To encourage conversations around mental health in Malawi, a group of artists teamed up to raise awareness on mental health,one of the silent killers in society.
Organised by House of Basse’iah, storytellers, musicians, dancers and poets came together last week to showcase their talent while creating a supportive environment about mental health in the Malawi an society.
In an artistic presentation bringing awareness of the matter and related issues of stigma and discrimination called Breaking the Silence, the artists took turns on Friday to demystify myths surrounding mental illness in Malawi.
In his poem, Tendai Shaba expressed thoughts of a no mental pain day that people under depression look forward to.
“Sadness makes me numb
Anxiety makes me numb
I pray to reclaim my life so I no longer feel numb,” he recited.
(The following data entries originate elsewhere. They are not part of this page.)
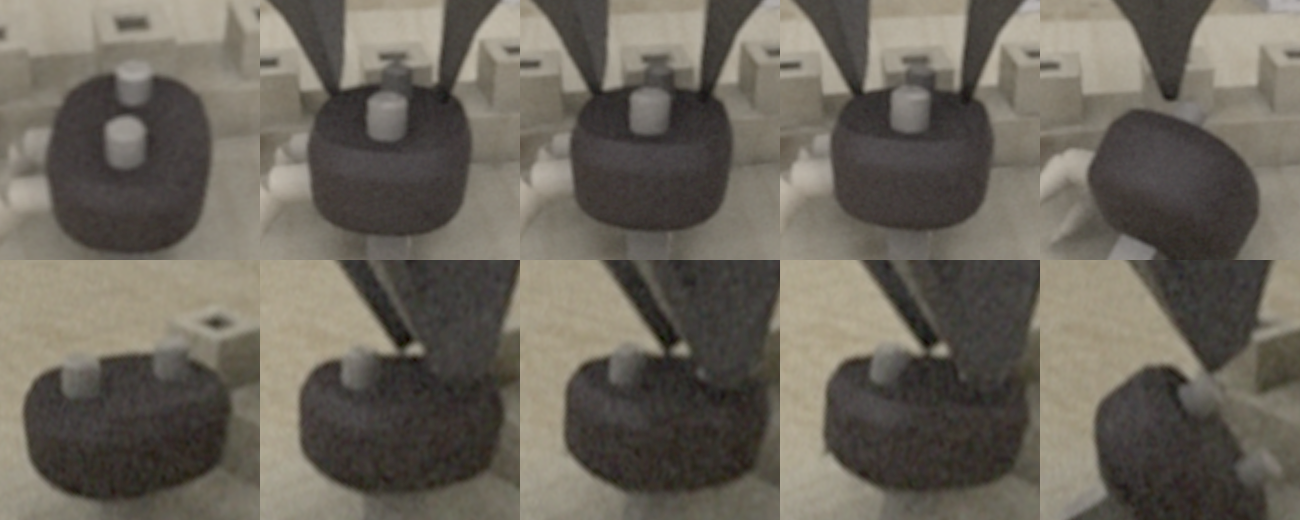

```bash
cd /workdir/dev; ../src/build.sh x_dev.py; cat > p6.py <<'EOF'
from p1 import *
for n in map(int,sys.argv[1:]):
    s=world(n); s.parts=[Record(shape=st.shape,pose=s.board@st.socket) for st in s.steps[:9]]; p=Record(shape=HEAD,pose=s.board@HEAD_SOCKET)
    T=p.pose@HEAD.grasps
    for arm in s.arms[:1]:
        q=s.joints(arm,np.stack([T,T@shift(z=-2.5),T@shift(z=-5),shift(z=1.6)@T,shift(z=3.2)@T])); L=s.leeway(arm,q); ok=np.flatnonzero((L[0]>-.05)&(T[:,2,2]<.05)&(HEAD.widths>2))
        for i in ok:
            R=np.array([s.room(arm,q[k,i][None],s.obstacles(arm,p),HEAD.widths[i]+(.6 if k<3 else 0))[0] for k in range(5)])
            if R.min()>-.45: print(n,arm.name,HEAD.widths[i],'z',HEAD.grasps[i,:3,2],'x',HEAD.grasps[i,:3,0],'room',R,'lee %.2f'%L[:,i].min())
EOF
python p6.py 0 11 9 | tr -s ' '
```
Adding her voice through a poem titled Mixed Emotions which explores mental health issues, Chikondi Kanyenda rendered verbally: “I am a bowl of mixed emotions,
Stirred with worries and baked in ovens of panic attacks, my anxiety makes me lose my breath, I look like im losing my head, my head spins at a million miles an hour, weighing up questions and inadequacies, whispering of fears and past failures on the misbalanced scale of my life.“
Through performing arts, the event sought to create an understanding of the nature and importance of mental health, awareness of the prevalence of mental health issues and impact on society, families and individuals and the availability of professional services for those in need.
It also demystified beliefs which give rise to or propagate stigma and discrimination against those suffering from mental health issues plus inspiring key decision makers to initiate policy reforms to address mental health service needs.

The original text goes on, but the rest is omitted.